Se sabe lo importante que es conocer el entorno afectivo en el que una persona ha crecido para entender mejor el modo que tenemos de relacionarnos con nosotros mismos y con los demás.
En una radio local en la que hablo sobre la educación de los hijos, me hacían la siguiente pregunta: ¿cómo resumiría la tarea de un padre y de una madre en la educación de los hijos? Y respondía, el hombre y la mujer tienen formas distintas de ver y valorar a las personas y es importante saber que, estas formas, no son mejor ni peor. Son diferentes y se complementan permitiendo cerrar el círculo de las necesidades que tiene una hija, un hijo.
Los primeros años de vida son un viaje del regazo de la madre al abrazo del padre. La madre tiende más a proteger y nutrir, mientras que el padre más a conectarnos con el mundo. La madre se centra más en la afectividad y el padre más en la efectividad. Y son las hijas y los hijos, los que se benefician de esta dispar aportación. Por eso, la falta de una de las figuras en la educación siempre supone una laguna.
Estudios psicológicos actuales señalan lo siguiente:
Las hijas y los hijos que no reciben el influjo positivo de su padre son más proclives a presentar problemas de personalidad y de baja autoestima.
Su control de los impulsos y la tolerancia a la frustración suele ser bajo.
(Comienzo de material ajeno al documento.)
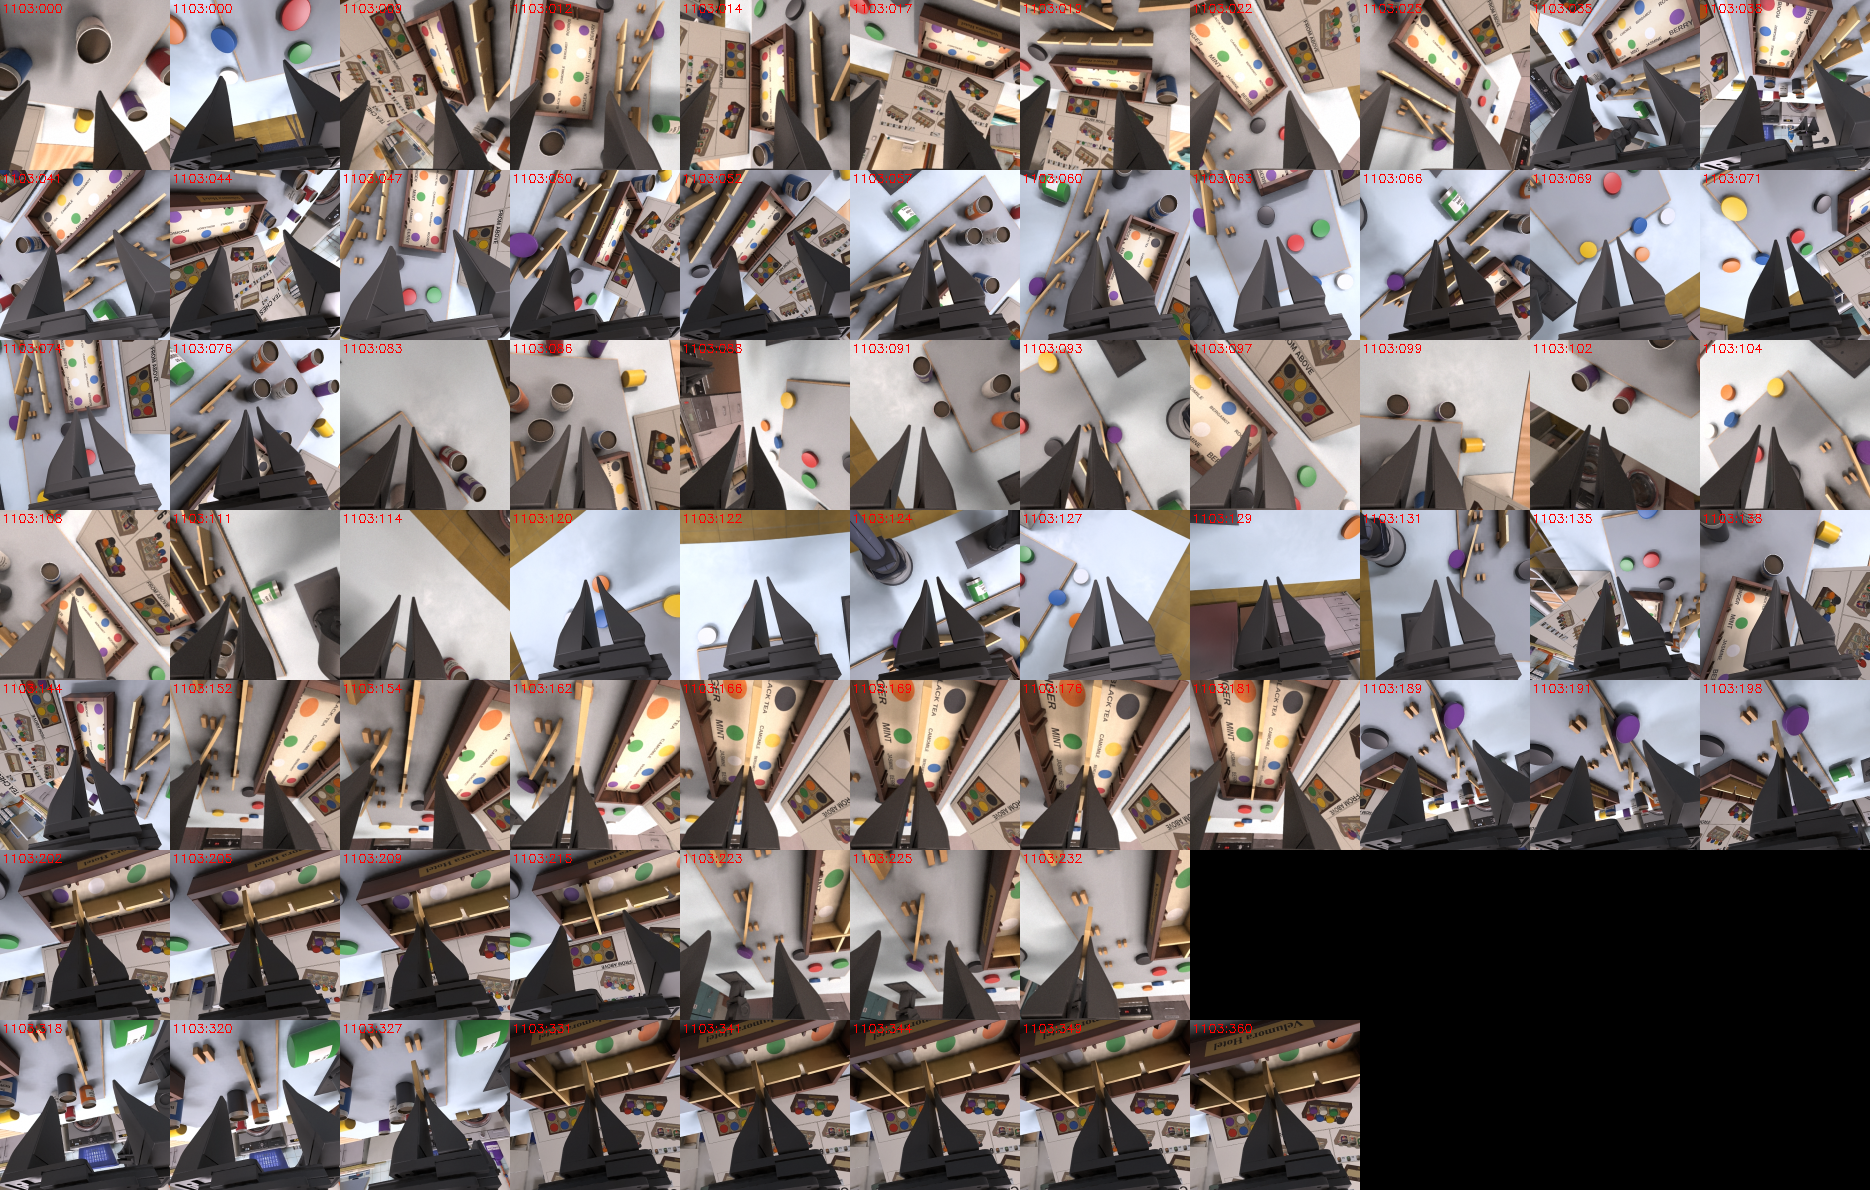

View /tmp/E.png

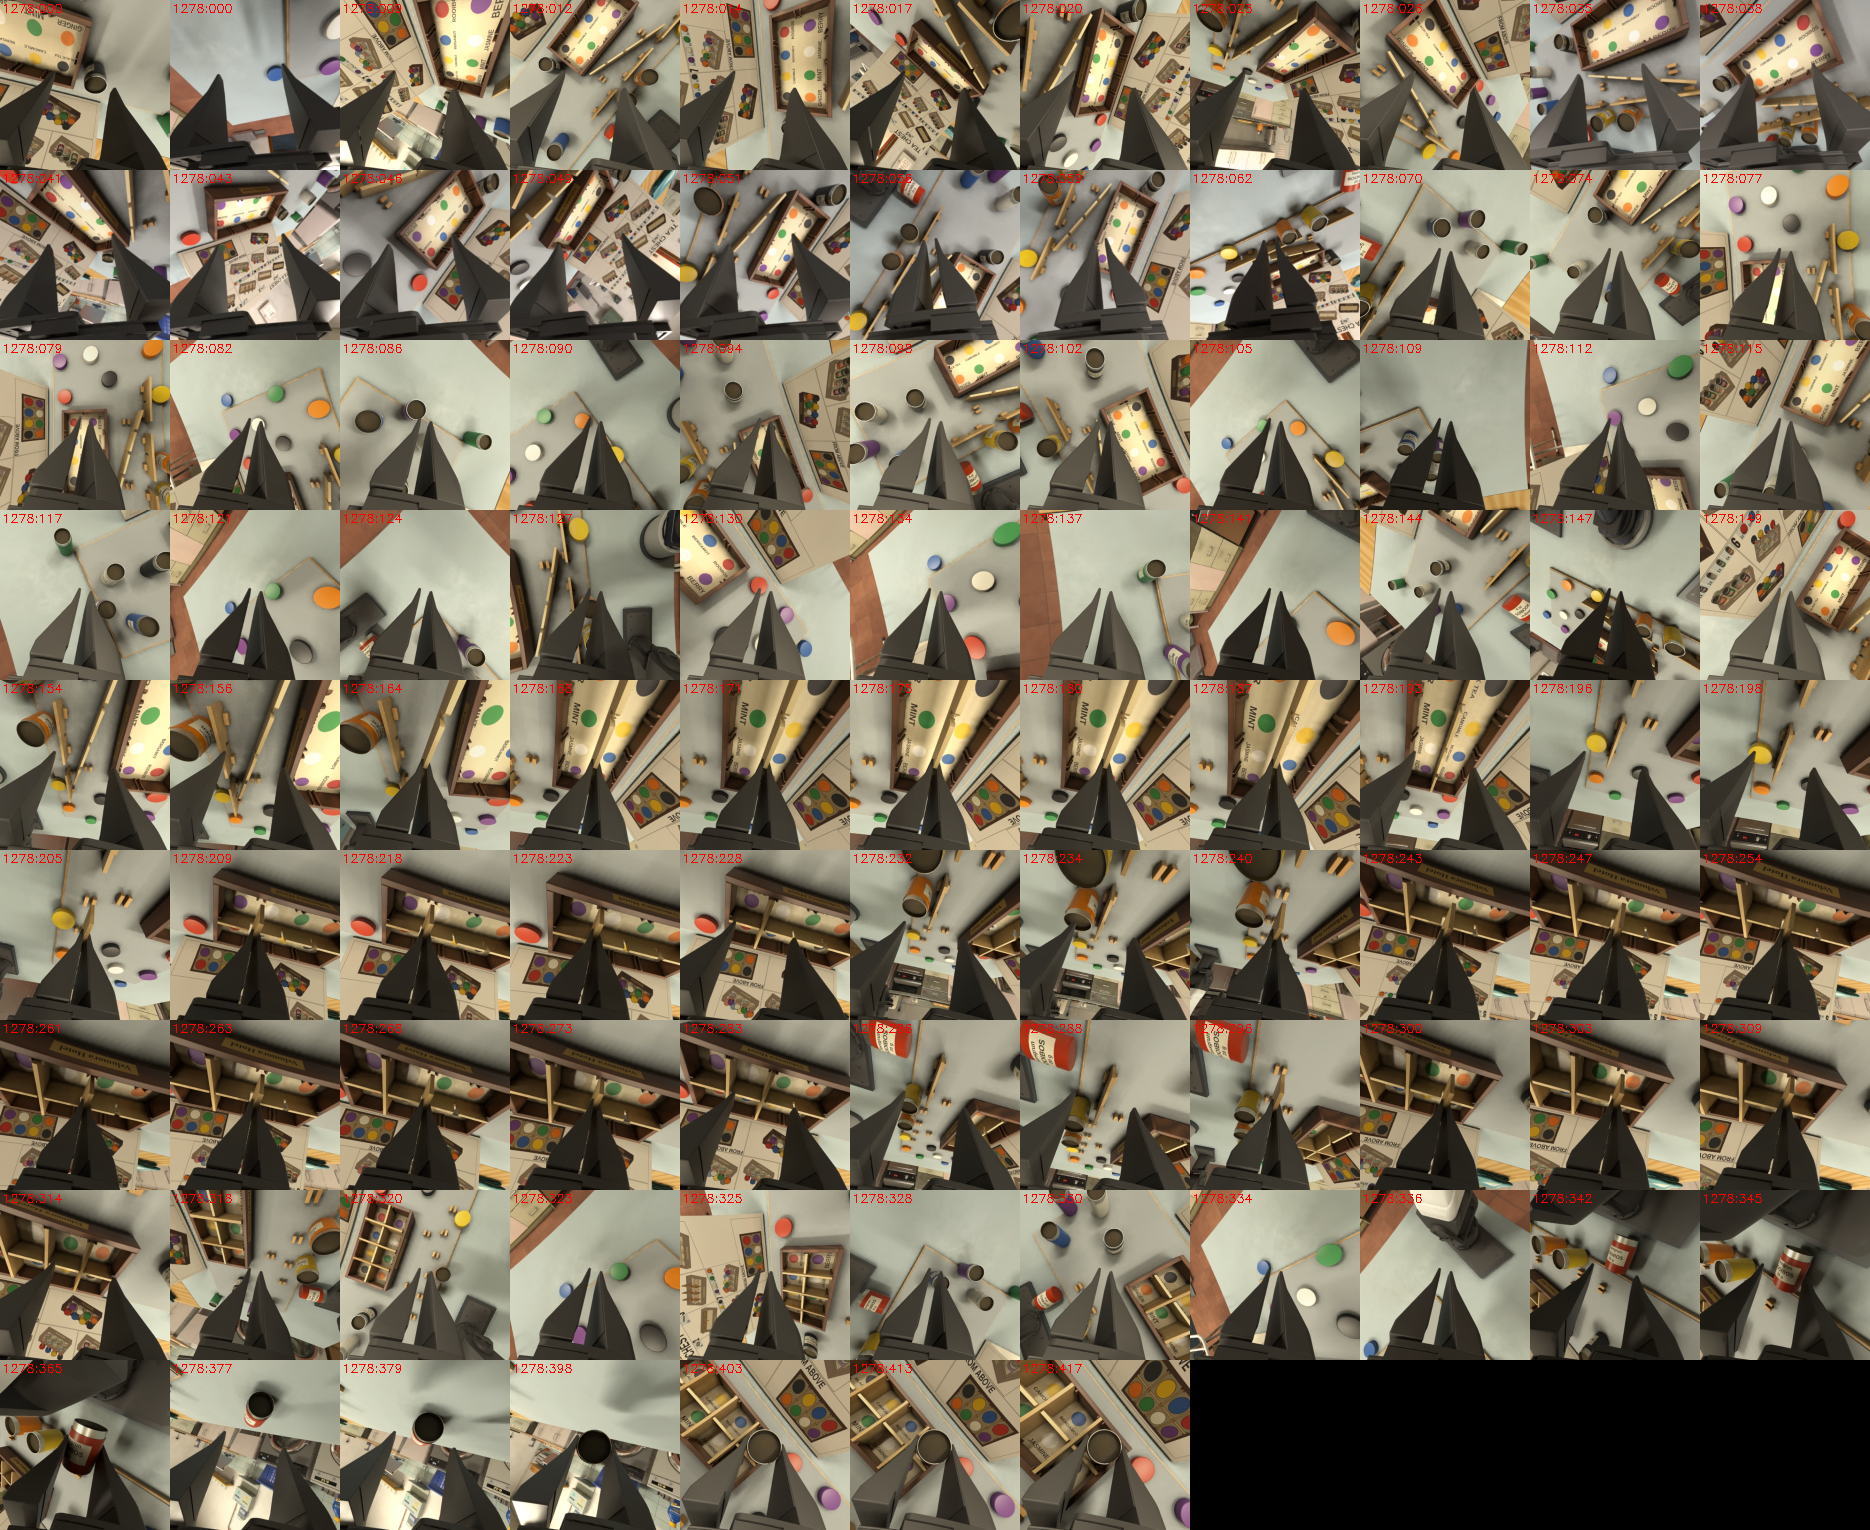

En la adolescencia son temerosos, influenciables y se preocupan excesivamente de querer agradar y caer bien al grupo.
Presentan una tendencia mayor a la vulnerabilidad y a padecer cuadros de ansiedad y estrés.
Necesitan, constantemente, la aprobación y valoración externa.
Son más proclives a las adicciones de cualquier tipo, entendiendo que detrás de cada adicción hay una carencia, un vacío, una ausencia…
Termino con la siguiente reflexión: hijas e hijos aceptan bien que su padre trabaje mucho, pero les cuesta mucho entender que ese momento del final de la jornada o los fines de semana… no haya tiempo para vivirlo juntos.